Friday, May 1, 2015

Canada Carbon's Miller achieves 99.999% carbon purity

2015-05-01 12:09 ET - News Release

Mr. Bruce Duncan reports
Canada Carbon Inc. has provided the results of thermal upgrading of its Miller hydrothermal lump/vein (HLV) graphite concentrate, conducted by a graphite processing facility that processes synthetic graphite for the nuclear industry. A randomly selected run-of-mill sample of the flotation concentrate produced during pilot-plant flotation trials conducted at SGS Canada (Lakefield) was directly upgraded to 99.9998 per cent total carbon purity through thermal treatment alone. This thermal process eliminates the use of harsh chemical treatments commonly used to upgrade graphite, such as caustic bake or acid leach, which not only involve strong acids or bases that can chemically damage the graphite crystals, but which also inevitably create hazardous wastes. Most hydrometallurgical processes also involve numerous physical processing steps, which can mechanically damage the graphite crystals. The passive thermal treatment process described here, in contrast, involves only the minimal handling associated with the loading and unloading of crucibles.
A randomly selected 10 kilogram ("kg") sample of Miller flotation concentrate was withdrawn from stockpiled material stored at SGS. The sample was dried in an oven, homogenized to ensure uniformity, and then split into four sub-samples of approximately 2.5 kg each. The results reported here are with respect to one sub-sample, based on a preliminary test using the proprietary thermal upgrading process employed by a commercial processor of synthetic nuclear graphite. This processer has been producing ultra-high purity synthetic graphite for use in the nuclear industry, utilizing customized high temperature furnaces. Their proprietary processes vary to target specific elements and compounds. Contaminant-specific process optimization trials will be applied to the remaining Miller flotation concentrate samples based on the Glow Discharge Mass Spectrometry ("GDMS") assay results reported here. The results of those further trials will be reported, when available.

A GDMS assay was conducted on the thermally treated Miller HLV graphite by Evans Analytical at their facilities in Liverpool, NY. Ultra-trace amounts of six elemental contaminants were detected: boron 100 parts per billion ("ppb"), sodium 400 ppb, copper 100 ppb, zinc 80 ppb, iron 90 ppb, and silicon 1700 ppb. Statistical analysis of the GDMS results obtained from caustic bake upgrading of the Miller HLV graphite concentrate (see press release dated November 18th, 2014) had led to the development of a working hypothesis that the contaminants identified were associated with the hydrothermal matrix, rather than with the crystalline graphite itself. Under the simplifying assumption that the silicon content was a surrogate measure of the primarily silica-based hydrothermal matrix, correlational analysis of 10 measured contaminants with silicon yielded Pearson correlation coefficients ranging between 0.94 and 1.00. Linear regression of the same data yielded very small y-intercepts. The results reported here provide strong support for the hypothesis, as silicon levels in the flotation concentrate were reduced 99.94% by thermal treatment, which is associated with the removal of all but ultra-trace residual amounts of a small number of contaminants. Executive Chairman and CEO Mr. R. Bruce Duncan stated, "We are extremely pleased to learn that an existing graphite upgrading method, which is already in use to treat synthetic graphite being supplied to the nuclear industry, can be used to upgrade the Miller HLV graphite concentrate to such an extremely pure form. Despite the success of this thermal treatment trial, these results are themselves preliminary, and further optimization of the process will proceed as soon as possible. We have already begun the process of submitting this upgraded material for further testing by the nuclear industry.

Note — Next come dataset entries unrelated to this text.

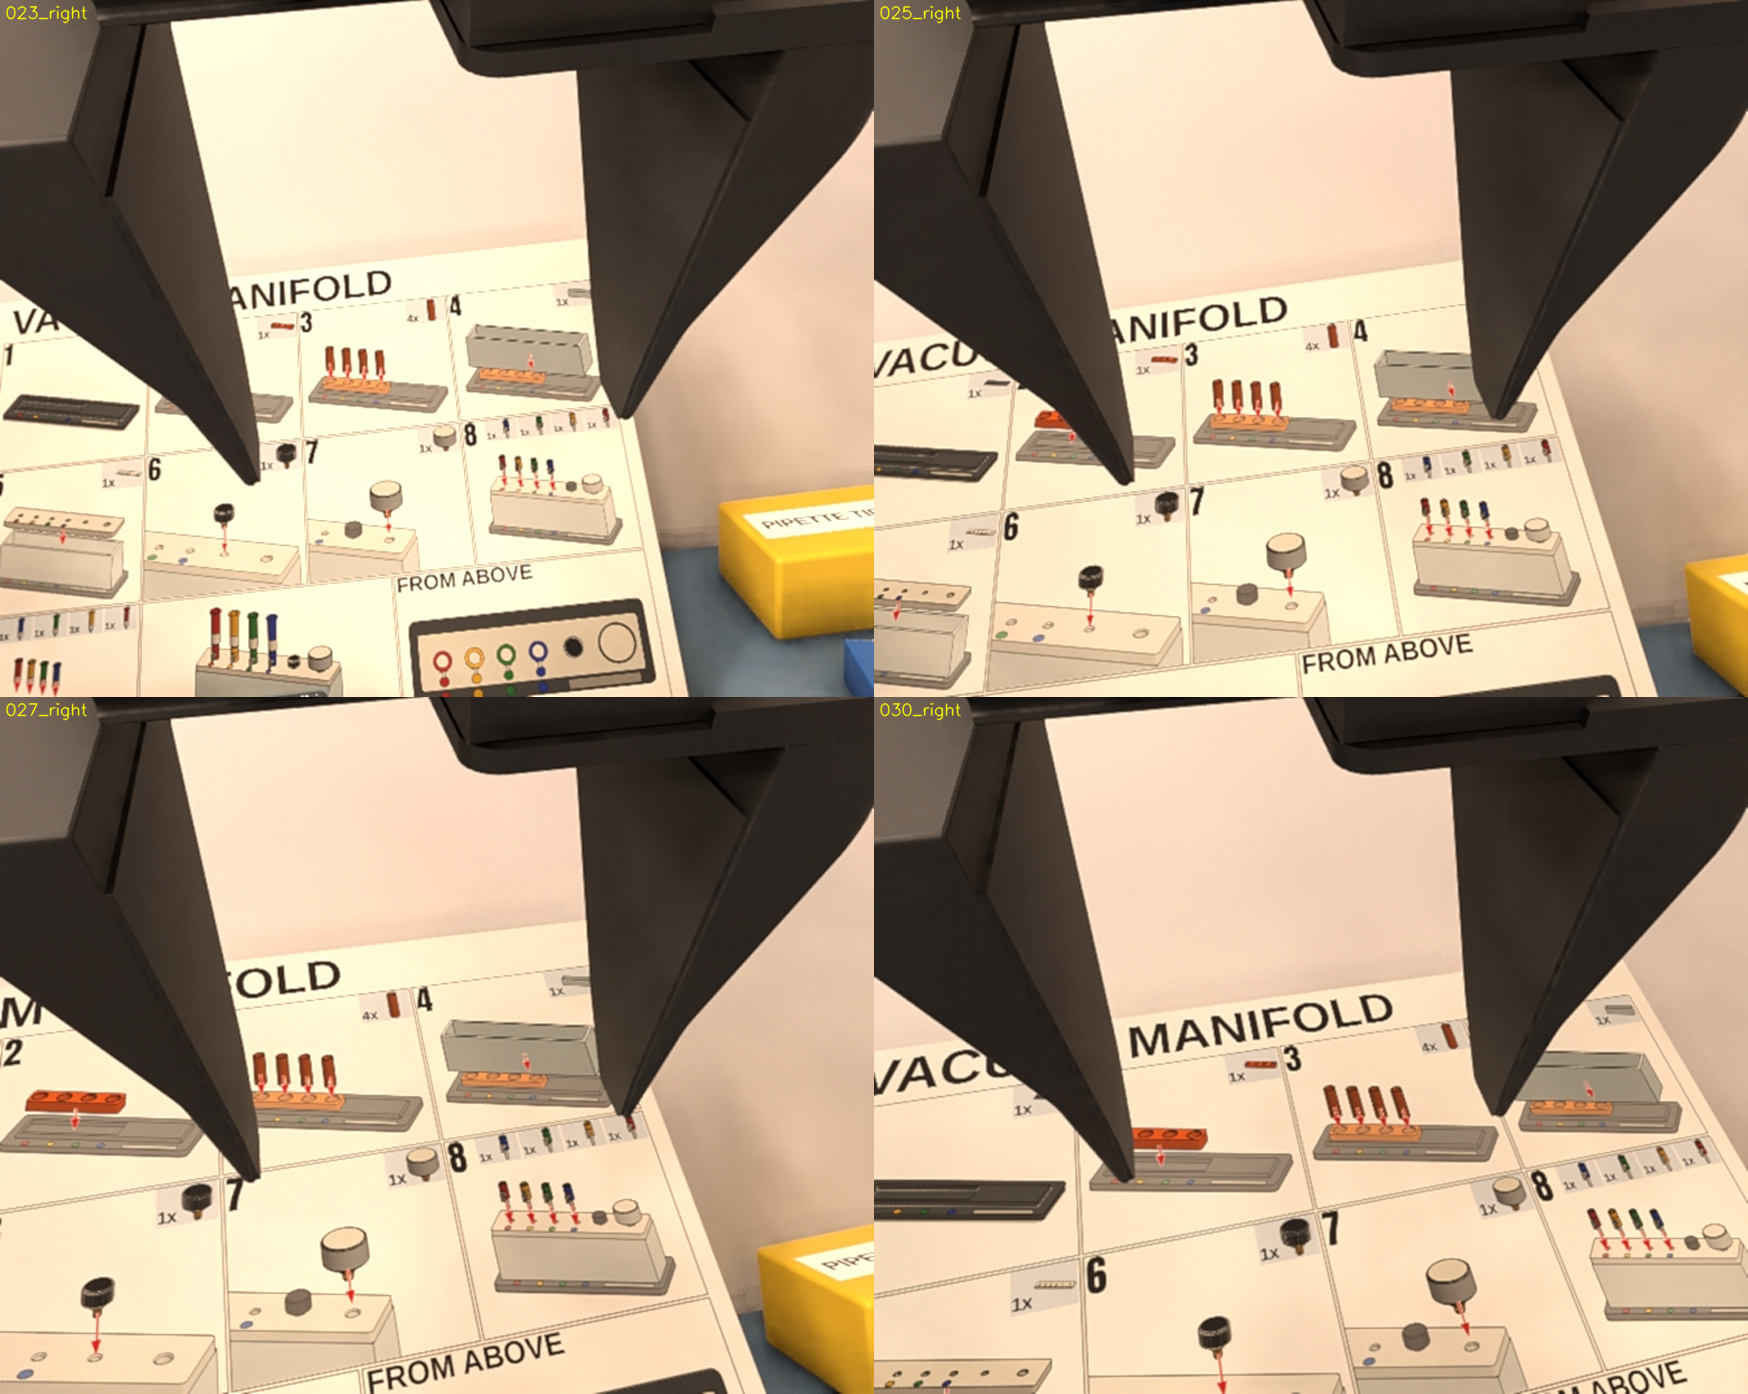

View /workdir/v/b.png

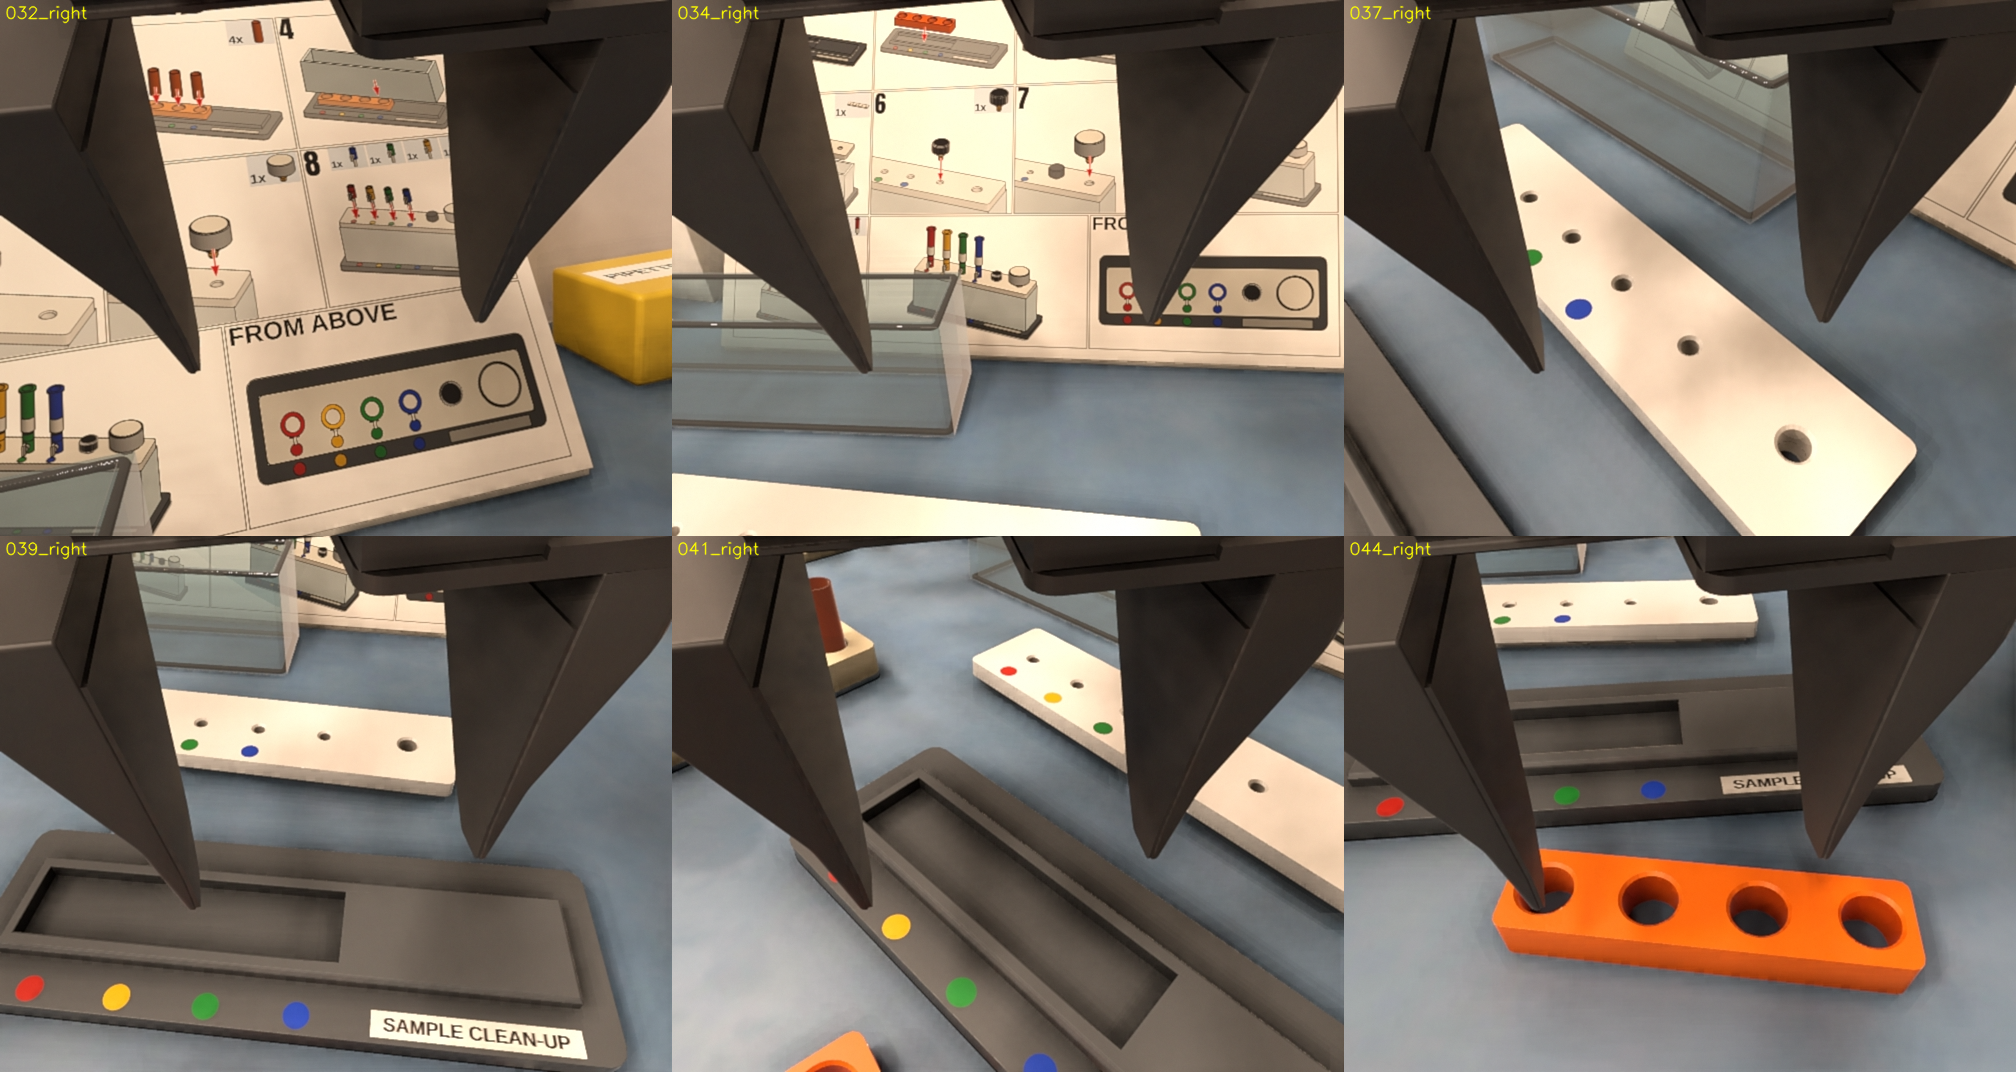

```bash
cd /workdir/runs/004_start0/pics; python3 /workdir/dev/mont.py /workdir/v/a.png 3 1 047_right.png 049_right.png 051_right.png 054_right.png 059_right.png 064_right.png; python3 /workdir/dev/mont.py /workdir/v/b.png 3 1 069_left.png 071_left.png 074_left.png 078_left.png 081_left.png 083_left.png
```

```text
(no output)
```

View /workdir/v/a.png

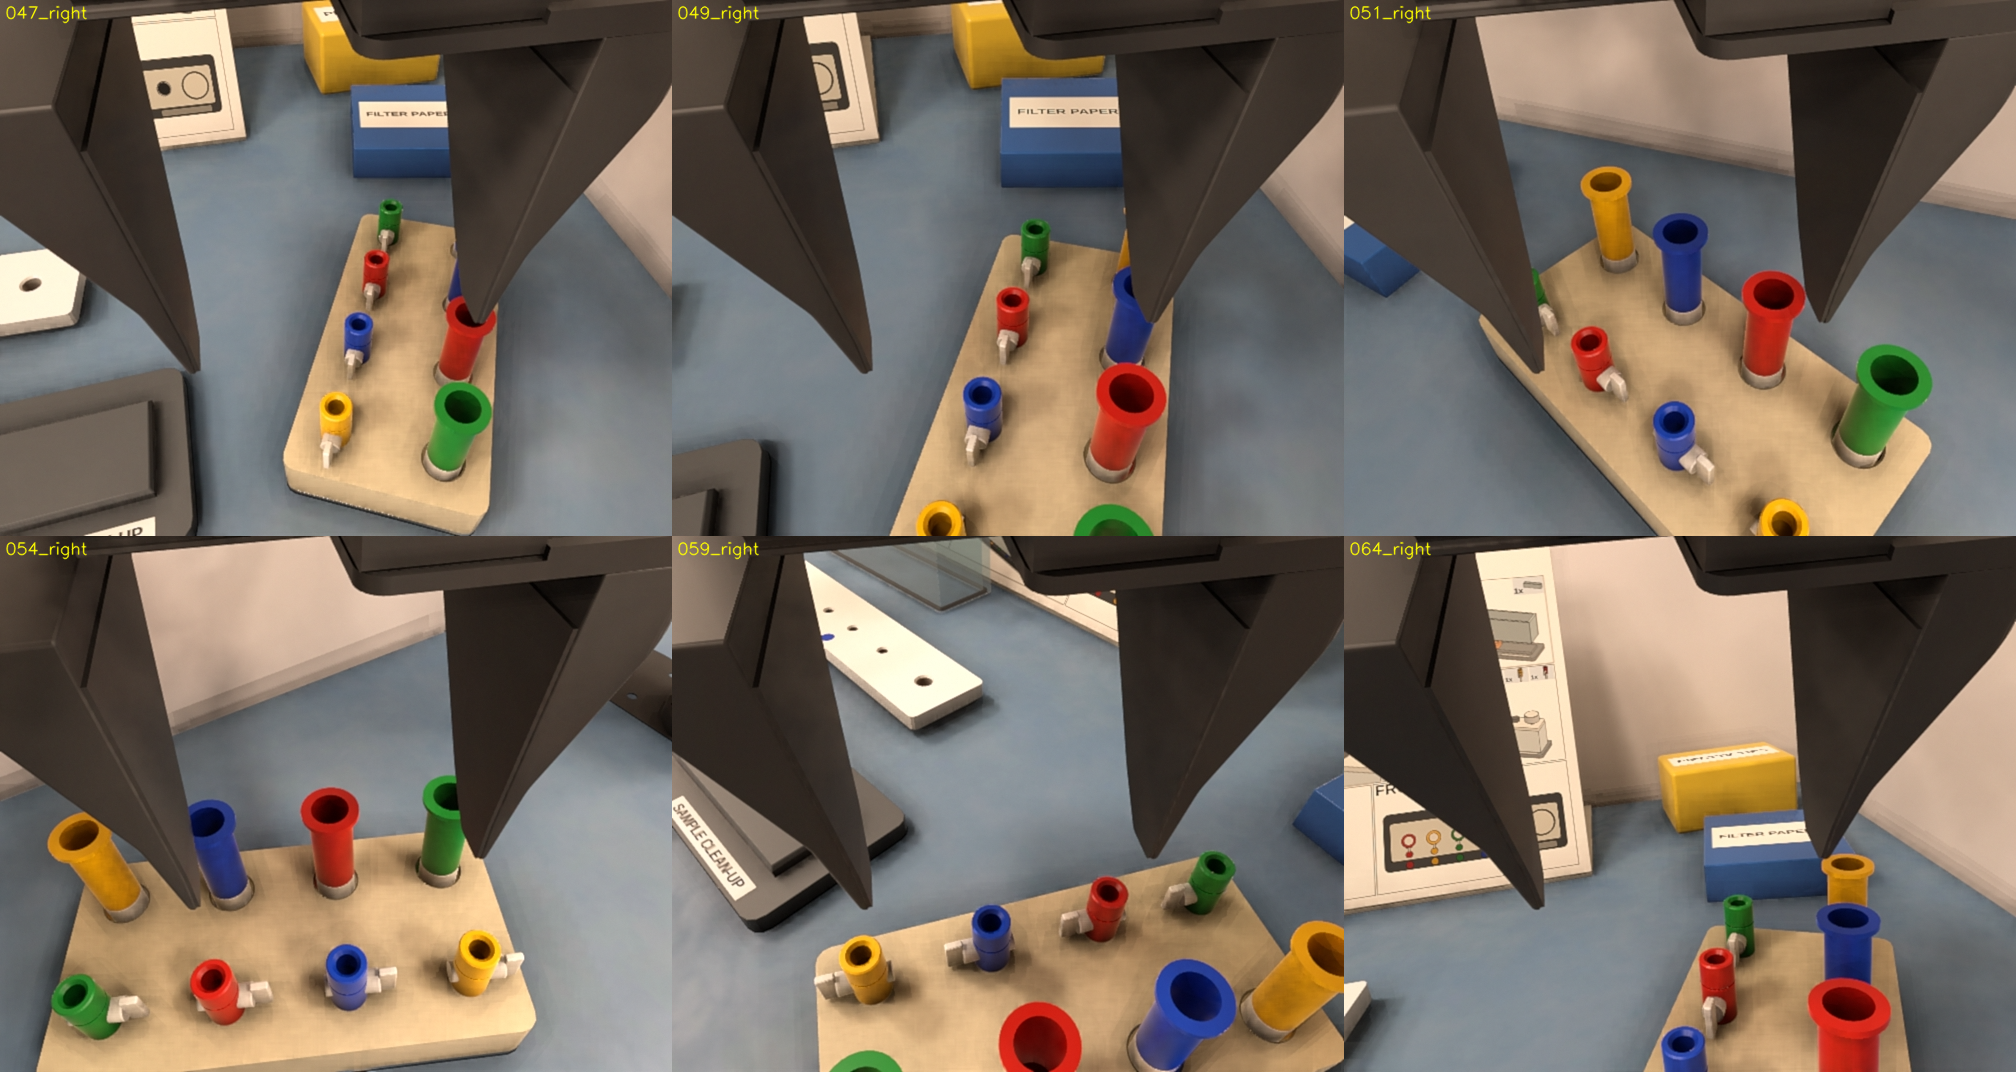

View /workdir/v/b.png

As we reported on October 3rd, 2014, the pilot plant flotation concentrate was not only found to exceed 99% C(t) overall purity, but also met the nuclear graphite purity criteria. With these new results in hand, demonstrating proof of concept for the direct upgrading of our Miller HLV graphite concentrate to approximately 6N purity, we have already entered into advanced discussions with potential end-users. Our intent is to obtain indicative pricing for both the flotation concentrate and the thermally upgraded material, which can then be included in our Preliminary Economic Assessment (PEA) for the Miller Project. Additionally, not only has Canada Carbon reached the highest purity known to us in the natural graphite industry, but we accomplished this utilizing a one-step method which preserves the graphite's natural crystal structure. Due to these exceptional purity results for Canada Carbon's thermally treated Miller graphite, we anticipate attracting pricing which fully reflects its rare qualities." Qualified PersonDr. Charbonneau, Ph.D., P. Geo #290 (an Associate of Inlandsis Consultants s.e.n.c.) is an Independent Qualified Person under National Instrument 43-101, and has reviewed and approved the technical information provided in this news release.